This article was written in 2014. It might or it might not be outdated. And it could be that the layout breaks. If that’s the case please let me know.
Linking to fragments on a page
When an element has an ID, you can link to it. All browsers I know will scroll to the position of that ID on the page. This is a very useful feature. It enables you to provide skip links to sections of a long article, for instance. The problem with this technique though, is that most of the time that thing you want to link to doesn’t have an ID. Today I found a script that tries to solve that problem. From now on you can link to any text you like on my blog.
Many people have thought about linking to unidentified fragments before, but I really like this version of the idea by Kevin Marks.

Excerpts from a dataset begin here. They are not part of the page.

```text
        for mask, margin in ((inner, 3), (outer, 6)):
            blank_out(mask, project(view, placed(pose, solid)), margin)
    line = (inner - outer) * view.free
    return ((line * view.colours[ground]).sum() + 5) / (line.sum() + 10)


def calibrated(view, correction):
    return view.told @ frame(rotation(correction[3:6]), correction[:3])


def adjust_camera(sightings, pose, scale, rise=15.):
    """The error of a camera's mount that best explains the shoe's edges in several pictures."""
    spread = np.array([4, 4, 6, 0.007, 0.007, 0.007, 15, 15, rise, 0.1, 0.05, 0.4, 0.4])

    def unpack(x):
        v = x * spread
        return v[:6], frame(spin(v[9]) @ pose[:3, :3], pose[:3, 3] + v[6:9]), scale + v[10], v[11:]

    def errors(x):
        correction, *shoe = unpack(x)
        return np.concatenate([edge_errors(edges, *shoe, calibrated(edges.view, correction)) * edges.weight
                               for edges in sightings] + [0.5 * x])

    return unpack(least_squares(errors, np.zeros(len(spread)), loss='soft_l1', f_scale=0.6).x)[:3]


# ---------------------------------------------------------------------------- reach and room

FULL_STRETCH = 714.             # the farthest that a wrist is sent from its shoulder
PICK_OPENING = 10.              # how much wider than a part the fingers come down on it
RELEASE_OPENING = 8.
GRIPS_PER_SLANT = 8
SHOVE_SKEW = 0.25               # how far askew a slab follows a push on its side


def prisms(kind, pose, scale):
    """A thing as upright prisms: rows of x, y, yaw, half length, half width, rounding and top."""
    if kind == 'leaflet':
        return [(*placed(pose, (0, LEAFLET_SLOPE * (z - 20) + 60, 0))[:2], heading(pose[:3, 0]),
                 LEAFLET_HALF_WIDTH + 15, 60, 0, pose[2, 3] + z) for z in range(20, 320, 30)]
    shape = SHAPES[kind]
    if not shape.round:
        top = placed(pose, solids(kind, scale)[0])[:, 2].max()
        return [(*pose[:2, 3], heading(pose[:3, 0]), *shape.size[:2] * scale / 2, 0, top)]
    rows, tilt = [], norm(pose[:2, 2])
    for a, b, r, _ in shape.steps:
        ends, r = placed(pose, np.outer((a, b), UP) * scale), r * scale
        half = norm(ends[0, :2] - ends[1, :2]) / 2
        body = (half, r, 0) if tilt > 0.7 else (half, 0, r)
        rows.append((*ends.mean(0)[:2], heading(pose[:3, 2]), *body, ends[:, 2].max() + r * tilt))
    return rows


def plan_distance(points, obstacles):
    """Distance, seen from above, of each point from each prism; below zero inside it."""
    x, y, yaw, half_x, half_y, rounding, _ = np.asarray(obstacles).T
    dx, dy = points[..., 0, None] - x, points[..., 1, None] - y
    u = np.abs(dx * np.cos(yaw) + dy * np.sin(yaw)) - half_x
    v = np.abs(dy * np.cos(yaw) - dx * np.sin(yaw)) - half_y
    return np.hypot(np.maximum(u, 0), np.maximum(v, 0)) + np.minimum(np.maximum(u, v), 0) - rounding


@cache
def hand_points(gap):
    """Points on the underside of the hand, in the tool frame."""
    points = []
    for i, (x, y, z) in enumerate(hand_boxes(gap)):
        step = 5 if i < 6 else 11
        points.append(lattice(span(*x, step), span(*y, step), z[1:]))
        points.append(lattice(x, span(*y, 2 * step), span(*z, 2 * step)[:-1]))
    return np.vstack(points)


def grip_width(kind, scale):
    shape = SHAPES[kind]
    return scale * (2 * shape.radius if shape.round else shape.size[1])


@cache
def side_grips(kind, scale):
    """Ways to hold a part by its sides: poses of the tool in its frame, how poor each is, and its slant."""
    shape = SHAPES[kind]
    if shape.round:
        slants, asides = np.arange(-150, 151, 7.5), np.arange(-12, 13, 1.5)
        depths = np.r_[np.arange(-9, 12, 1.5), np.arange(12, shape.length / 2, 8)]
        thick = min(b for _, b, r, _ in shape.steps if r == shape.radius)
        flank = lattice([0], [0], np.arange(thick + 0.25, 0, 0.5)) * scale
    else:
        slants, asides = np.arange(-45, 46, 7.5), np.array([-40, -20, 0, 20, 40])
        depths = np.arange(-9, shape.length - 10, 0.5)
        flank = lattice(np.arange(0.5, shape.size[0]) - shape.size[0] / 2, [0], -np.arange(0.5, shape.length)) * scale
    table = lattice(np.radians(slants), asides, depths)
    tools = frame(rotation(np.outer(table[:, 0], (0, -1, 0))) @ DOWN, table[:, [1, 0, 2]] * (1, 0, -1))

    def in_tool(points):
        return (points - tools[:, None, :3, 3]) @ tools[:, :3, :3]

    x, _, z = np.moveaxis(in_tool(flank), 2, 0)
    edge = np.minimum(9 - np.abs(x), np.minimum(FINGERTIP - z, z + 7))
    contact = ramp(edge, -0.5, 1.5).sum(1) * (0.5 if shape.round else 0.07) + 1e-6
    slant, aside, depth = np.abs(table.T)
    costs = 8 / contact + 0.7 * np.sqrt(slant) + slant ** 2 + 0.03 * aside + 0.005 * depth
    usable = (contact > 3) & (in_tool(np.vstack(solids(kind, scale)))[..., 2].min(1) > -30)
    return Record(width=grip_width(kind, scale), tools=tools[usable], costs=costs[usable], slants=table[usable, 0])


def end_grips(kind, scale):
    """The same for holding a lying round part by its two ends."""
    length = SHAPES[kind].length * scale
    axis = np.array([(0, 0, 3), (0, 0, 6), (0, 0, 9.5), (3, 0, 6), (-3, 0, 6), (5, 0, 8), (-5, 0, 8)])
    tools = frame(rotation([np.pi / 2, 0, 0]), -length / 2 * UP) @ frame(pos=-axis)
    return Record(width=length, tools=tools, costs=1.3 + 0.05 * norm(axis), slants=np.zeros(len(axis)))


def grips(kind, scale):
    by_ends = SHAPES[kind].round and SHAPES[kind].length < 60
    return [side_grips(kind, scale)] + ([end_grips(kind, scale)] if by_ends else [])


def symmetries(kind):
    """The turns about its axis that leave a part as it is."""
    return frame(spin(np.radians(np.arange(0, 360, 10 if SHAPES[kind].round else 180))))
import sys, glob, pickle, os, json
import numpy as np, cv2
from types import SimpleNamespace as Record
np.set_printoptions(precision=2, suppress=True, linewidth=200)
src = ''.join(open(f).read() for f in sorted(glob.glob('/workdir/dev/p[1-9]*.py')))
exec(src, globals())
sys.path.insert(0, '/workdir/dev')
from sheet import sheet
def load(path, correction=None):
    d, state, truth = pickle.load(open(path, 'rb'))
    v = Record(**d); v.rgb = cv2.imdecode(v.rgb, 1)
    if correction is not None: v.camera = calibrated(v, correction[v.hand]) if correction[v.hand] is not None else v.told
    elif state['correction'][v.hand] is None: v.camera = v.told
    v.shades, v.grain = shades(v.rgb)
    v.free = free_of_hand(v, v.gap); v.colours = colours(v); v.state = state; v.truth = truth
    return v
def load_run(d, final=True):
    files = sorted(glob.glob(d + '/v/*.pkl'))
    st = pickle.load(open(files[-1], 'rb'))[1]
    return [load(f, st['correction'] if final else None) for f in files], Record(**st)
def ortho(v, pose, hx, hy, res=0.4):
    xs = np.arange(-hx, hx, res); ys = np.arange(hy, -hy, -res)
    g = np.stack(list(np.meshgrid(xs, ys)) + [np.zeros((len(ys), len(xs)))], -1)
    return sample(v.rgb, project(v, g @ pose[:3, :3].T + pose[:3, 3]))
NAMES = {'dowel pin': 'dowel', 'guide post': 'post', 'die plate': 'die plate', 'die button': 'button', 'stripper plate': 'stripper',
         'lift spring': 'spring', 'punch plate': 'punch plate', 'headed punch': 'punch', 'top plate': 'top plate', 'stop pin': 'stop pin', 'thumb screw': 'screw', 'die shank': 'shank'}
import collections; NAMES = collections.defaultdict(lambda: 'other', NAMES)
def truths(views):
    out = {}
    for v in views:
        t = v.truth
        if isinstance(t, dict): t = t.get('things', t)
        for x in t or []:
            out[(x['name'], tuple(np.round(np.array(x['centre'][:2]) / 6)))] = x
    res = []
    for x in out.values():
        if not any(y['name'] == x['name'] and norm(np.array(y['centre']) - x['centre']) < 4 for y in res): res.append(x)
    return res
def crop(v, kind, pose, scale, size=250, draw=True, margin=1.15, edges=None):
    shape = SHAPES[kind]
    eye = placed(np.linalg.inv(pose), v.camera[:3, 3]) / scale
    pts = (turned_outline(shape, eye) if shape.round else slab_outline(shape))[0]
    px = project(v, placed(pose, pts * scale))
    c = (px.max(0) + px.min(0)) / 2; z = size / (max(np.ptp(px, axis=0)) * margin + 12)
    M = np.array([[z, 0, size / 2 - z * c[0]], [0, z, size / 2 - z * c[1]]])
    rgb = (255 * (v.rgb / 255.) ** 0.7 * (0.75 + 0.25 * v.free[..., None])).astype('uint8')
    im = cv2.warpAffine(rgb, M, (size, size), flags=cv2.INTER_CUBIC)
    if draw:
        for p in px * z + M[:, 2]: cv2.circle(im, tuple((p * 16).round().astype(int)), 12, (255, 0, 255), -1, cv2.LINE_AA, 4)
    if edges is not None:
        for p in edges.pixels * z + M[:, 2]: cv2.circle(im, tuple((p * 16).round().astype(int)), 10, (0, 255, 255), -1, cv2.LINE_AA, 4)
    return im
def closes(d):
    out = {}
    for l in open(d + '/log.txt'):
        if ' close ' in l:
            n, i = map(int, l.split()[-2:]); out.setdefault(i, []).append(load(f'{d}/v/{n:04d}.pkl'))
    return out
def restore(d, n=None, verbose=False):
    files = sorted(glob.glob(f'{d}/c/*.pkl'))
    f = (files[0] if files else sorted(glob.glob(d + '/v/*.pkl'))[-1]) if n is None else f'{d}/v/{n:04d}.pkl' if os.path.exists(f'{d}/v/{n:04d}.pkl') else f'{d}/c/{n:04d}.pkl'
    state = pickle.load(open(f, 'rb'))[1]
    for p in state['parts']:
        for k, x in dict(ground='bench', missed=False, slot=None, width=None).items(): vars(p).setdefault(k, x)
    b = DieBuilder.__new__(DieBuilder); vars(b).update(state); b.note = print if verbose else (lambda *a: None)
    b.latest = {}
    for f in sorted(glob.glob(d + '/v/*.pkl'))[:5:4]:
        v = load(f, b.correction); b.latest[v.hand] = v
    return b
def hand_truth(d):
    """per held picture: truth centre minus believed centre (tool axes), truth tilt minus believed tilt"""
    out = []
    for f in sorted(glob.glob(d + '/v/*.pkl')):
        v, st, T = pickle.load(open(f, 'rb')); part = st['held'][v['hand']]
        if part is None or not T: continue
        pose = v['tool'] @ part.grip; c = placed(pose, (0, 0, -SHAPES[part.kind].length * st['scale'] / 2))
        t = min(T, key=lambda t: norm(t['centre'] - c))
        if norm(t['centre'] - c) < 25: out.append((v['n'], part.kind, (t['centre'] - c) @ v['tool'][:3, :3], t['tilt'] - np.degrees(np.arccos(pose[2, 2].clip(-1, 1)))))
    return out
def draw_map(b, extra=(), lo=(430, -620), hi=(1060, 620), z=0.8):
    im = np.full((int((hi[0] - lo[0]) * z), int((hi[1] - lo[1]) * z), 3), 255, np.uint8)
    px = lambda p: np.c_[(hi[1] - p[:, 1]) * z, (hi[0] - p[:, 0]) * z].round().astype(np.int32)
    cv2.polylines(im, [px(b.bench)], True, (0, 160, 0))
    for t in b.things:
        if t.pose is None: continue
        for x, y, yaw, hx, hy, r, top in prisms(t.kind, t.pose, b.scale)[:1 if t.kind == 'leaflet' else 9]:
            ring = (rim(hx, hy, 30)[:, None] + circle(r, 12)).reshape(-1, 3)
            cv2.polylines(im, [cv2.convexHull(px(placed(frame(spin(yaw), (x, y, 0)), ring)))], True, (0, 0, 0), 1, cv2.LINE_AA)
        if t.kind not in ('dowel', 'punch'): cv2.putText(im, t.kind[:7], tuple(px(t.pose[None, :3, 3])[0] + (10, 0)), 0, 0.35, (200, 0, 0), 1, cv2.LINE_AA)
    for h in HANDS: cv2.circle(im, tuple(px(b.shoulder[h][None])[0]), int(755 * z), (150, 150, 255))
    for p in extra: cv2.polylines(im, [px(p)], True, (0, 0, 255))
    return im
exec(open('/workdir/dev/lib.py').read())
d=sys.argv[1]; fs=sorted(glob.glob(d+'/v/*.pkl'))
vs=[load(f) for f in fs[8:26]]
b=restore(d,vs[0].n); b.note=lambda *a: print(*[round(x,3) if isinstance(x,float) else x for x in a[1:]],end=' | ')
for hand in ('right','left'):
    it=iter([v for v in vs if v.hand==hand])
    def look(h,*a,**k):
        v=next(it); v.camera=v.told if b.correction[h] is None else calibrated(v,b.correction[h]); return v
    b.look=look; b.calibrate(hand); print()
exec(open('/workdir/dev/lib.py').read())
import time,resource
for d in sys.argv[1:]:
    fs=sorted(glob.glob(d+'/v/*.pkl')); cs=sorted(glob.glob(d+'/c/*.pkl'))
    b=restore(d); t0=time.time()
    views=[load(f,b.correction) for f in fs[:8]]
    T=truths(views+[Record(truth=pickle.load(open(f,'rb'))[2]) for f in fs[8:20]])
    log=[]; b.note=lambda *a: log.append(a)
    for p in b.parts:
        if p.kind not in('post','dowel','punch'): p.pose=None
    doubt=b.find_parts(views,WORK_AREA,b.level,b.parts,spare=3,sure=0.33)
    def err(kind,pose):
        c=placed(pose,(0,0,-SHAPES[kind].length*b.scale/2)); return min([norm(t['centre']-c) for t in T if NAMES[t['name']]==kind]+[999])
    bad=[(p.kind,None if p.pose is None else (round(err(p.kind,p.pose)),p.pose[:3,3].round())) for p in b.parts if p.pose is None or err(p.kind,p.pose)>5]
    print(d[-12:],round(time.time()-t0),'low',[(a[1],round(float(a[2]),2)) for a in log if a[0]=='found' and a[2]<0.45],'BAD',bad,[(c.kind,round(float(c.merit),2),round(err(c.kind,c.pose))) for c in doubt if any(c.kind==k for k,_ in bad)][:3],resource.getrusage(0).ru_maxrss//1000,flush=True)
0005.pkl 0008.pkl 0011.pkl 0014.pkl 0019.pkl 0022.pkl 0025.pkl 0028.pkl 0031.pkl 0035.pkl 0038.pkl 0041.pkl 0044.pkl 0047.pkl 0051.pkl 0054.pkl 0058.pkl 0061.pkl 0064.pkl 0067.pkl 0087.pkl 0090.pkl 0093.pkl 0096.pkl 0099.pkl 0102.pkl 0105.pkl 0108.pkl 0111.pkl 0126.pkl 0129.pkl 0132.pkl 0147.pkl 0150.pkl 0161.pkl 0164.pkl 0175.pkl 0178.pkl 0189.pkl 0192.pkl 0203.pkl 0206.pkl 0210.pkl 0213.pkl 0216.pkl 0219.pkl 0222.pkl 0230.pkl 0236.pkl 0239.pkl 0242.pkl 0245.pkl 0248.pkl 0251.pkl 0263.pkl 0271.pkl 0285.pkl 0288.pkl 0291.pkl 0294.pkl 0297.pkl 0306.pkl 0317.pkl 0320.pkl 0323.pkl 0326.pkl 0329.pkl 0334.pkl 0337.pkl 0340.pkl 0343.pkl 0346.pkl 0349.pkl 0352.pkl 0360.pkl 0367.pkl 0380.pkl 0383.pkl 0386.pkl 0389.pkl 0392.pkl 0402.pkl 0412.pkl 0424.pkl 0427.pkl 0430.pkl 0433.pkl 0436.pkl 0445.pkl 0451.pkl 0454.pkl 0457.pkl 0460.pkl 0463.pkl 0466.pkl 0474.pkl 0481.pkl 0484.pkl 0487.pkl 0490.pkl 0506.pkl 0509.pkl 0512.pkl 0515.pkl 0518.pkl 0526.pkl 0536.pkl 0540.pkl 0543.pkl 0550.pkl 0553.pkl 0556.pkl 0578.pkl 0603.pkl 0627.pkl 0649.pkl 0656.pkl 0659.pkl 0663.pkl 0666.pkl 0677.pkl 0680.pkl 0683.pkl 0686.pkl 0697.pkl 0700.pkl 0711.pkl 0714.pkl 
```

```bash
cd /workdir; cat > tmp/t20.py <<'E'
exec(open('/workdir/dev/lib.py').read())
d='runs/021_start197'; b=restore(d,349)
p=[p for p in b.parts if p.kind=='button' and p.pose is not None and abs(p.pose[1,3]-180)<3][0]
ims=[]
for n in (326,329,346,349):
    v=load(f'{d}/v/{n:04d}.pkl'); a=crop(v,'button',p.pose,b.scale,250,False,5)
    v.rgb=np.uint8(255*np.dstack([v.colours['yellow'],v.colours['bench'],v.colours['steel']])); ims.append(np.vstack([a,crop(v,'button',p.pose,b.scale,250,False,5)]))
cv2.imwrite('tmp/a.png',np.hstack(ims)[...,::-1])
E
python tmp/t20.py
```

With his proposal, you select some text, paste it behind the URL, behind two hashes, like this: https://vasilis.nl/nerd/linking-fragments-page/##like+this. I especially like it because Jonathan Neal wrote this polyfill that emulates fragment linking. The script adds an attribute fragmention
to the parent element of the selected text. I simply added that script to the bottom of all my pages and wrote a few lines of CSS to style it:
[fragmention] {
background: yellow
animation: fragmention 3.5s both;
}
@keyframes fragmention {
to {
background: transparent;
}
}
/* http://lea.verou.me/2012/12/animations-with-one-keyframe/ */
I like it. From now on you can link to any text on my site.
Interesting. I’ve read and thought about Using CSS Selectors as Fragment Identifiers before and experimented with a little polyfill.
However, linking to text-fragments is probably more user-friendly because it requires no technical knowledge (‘CSS Selectors?’). One down-side I can think of is that it can not easily be automated: one has to choose a phrase.